I painted last night, one thing I love about painting, I can paint right over something I don't like. It might take a few coats, depending on the color, but there is no evidence of it being there. I've always had a problem trying to figure out what I want to draw, or what I want to paint. For the last few days I've had an idea, but when I did it last night, it wasn't what I wanted. Inspiration is failing to come to me, I'm trying to recreate some semblance of a good painting, I don't know though. I'm having some difficulties. I guess paintings down really get all done in one night, it takes a long time. I'm just having a block I guess.

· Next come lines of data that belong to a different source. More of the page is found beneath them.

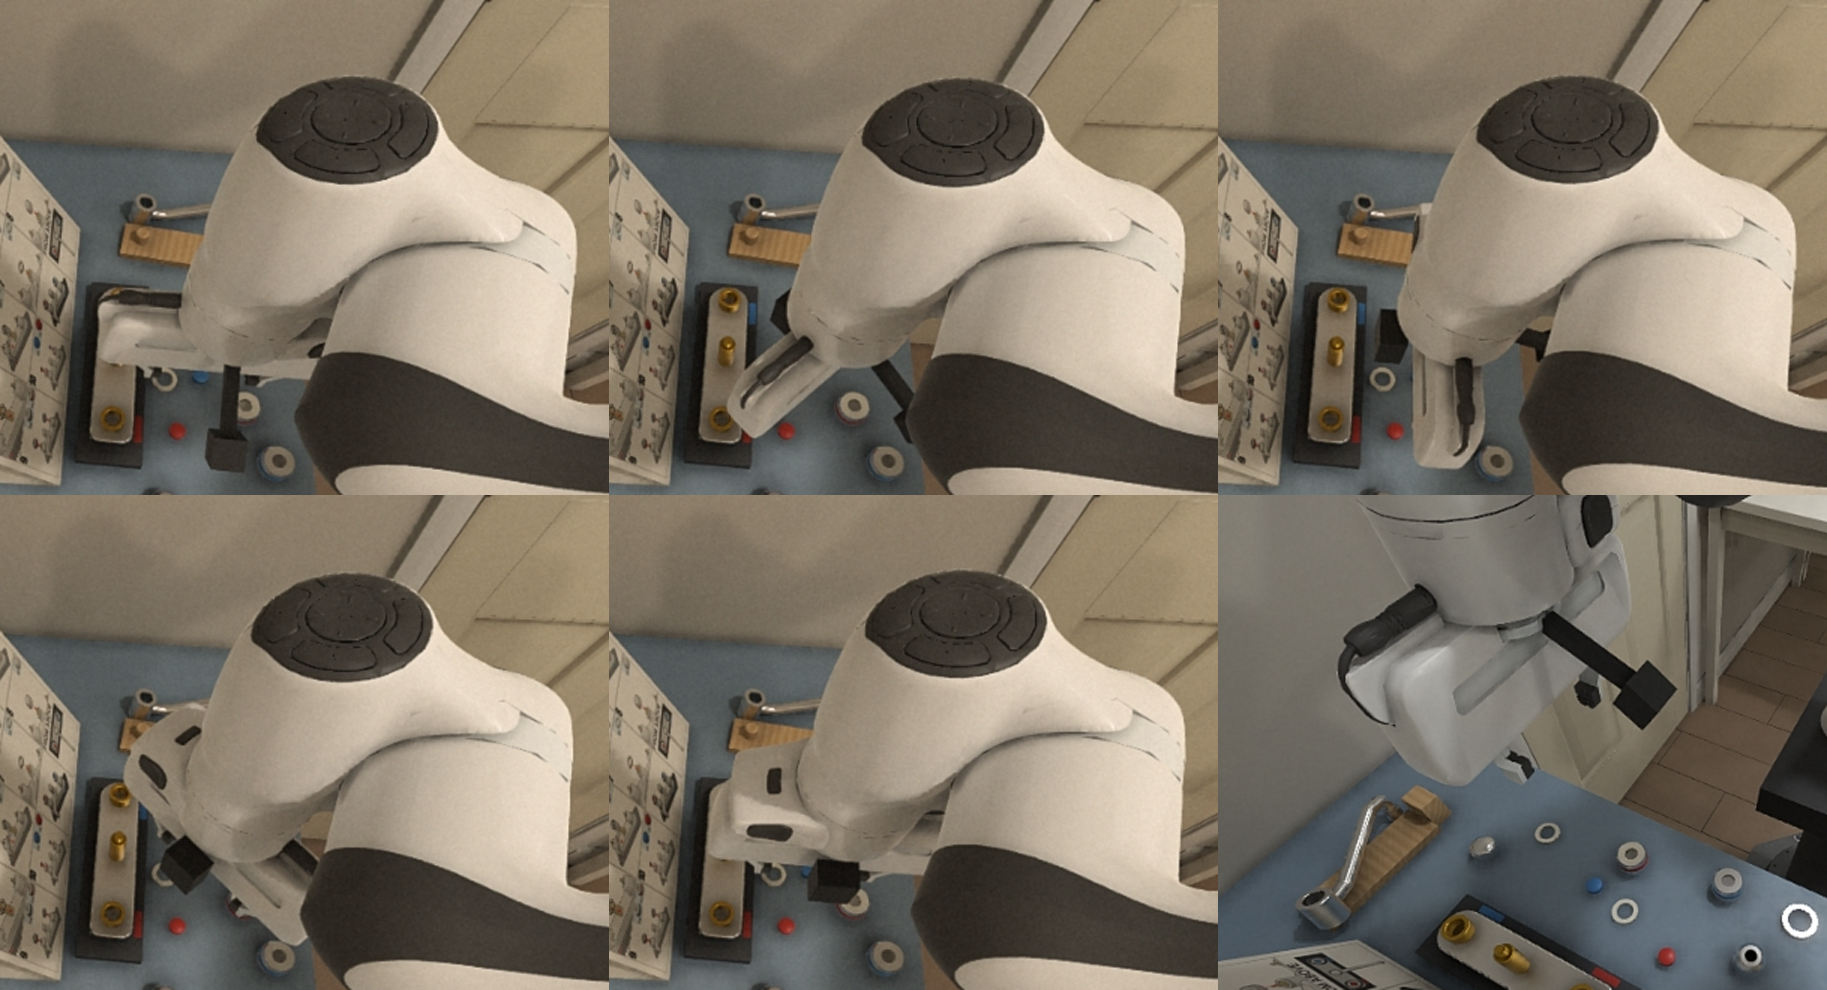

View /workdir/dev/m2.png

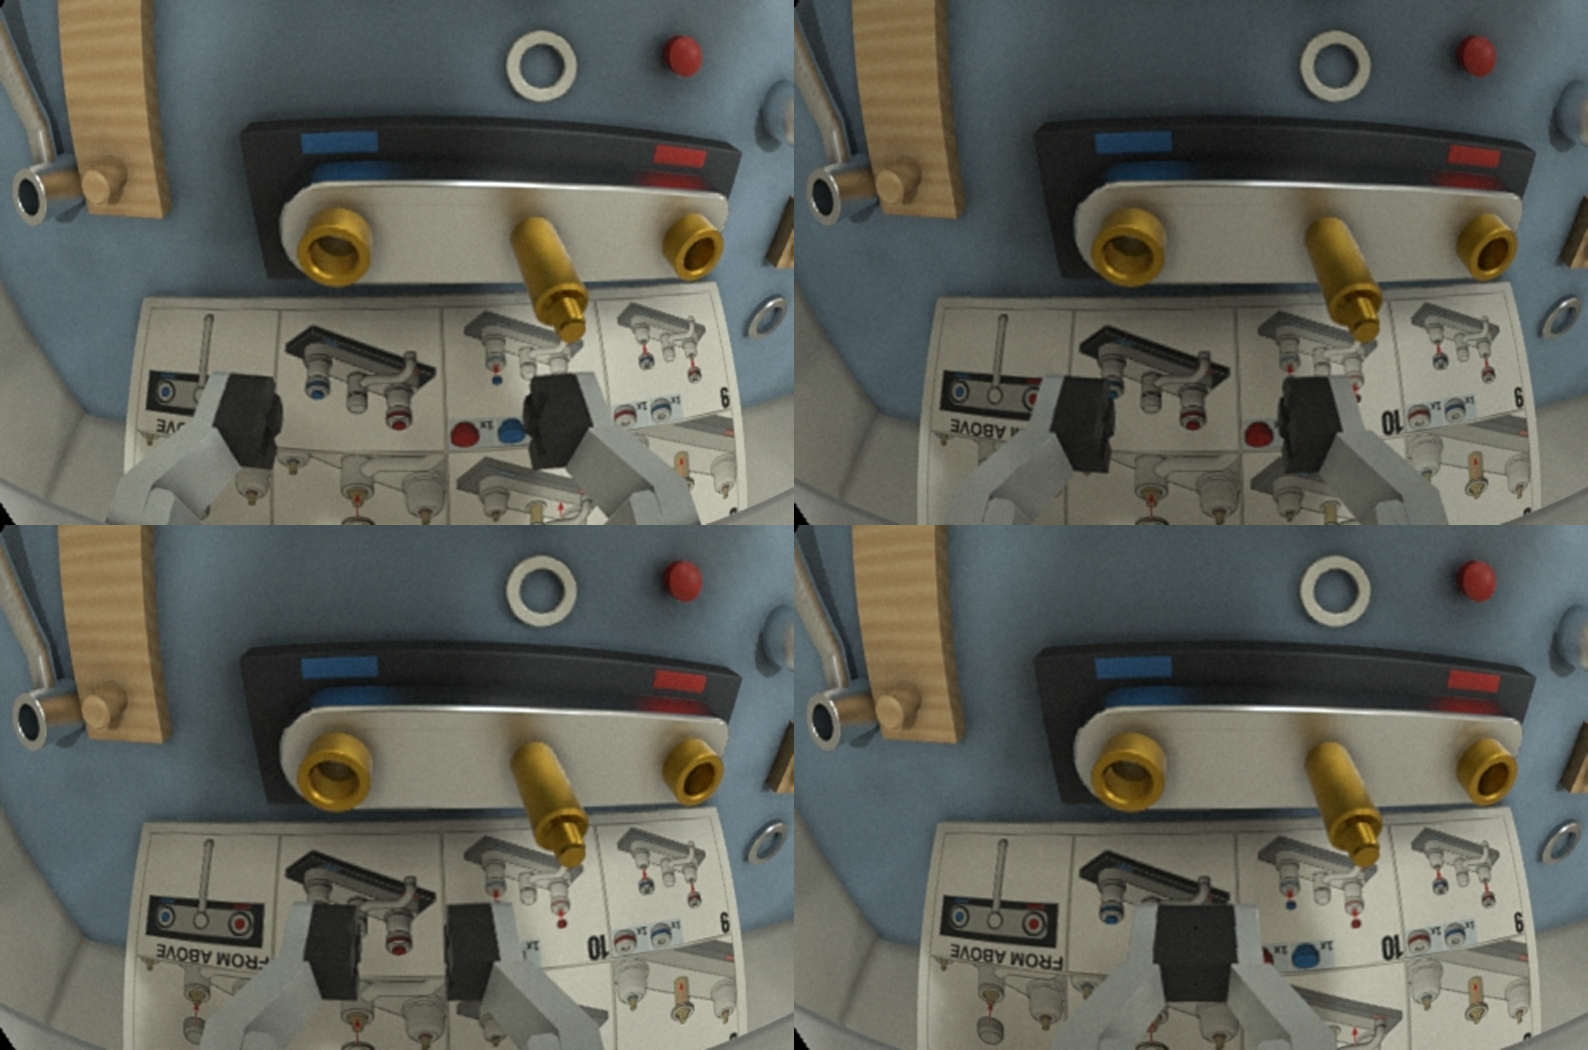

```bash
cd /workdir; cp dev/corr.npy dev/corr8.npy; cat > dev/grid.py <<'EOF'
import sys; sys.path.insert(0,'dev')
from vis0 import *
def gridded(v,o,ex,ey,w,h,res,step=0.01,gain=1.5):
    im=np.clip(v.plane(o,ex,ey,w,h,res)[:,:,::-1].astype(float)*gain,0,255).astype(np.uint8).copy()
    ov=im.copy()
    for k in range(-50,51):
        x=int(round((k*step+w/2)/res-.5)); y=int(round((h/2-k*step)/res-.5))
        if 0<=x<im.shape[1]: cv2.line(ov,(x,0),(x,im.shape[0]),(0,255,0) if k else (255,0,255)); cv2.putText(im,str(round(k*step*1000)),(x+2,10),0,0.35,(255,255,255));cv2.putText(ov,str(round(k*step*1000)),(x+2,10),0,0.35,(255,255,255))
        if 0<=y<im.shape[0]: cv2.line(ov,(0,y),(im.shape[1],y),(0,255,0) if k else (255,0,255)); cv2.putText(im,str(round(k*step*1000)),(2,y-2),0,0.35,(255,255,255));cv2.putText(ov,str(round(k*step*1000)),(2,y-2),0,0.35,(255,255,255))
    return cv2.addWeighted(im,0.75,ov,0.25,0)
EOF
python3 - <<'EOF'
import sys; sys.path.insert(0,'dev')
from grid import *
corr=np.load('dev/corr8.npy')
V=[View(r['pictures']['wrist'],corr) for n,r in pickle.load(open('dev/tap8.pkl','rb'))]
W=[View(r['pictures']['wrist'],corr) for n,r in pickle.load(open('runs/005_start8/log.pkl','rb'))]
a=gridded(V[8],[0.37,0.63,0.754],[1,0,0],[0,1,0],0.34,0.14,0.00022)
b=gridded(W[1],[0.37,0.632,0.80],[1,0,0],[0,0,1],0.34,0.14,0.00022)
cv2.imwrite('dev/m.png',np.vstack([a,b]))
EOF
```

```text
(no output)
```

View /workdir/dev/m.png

Oh! The other day I got my plate back from The Painted Plate. Hate it, terrible. I'm going to go back and make more stuff. It was my first one, it happens.:) You know though, they should wrap up the plates when they put them in a brown bag. Especially if there is more than one! All of our plates are chipped. Boo:(

I found this great thing on someone elses blog, but I don't know how to post a link within a post. Could anyone help me out?

Well, Friday is here! Yay! Everyone enjoy the day!

Alyssa

Thursday, March 6, 2008

Sleep Deprivation

I don't know what's wrong with me, and I'm starting to get irritated. Do you ever have those days when you are exhausted and can't wait to go to sleep and then when you get into bed you can do nothing but think about other things that need to be done? Even if I don't have anything that needs to be done I still find myself lying awake at night staring into the darkness, and listening to that incessant snoring sound Josh makes when he sleeps on his back.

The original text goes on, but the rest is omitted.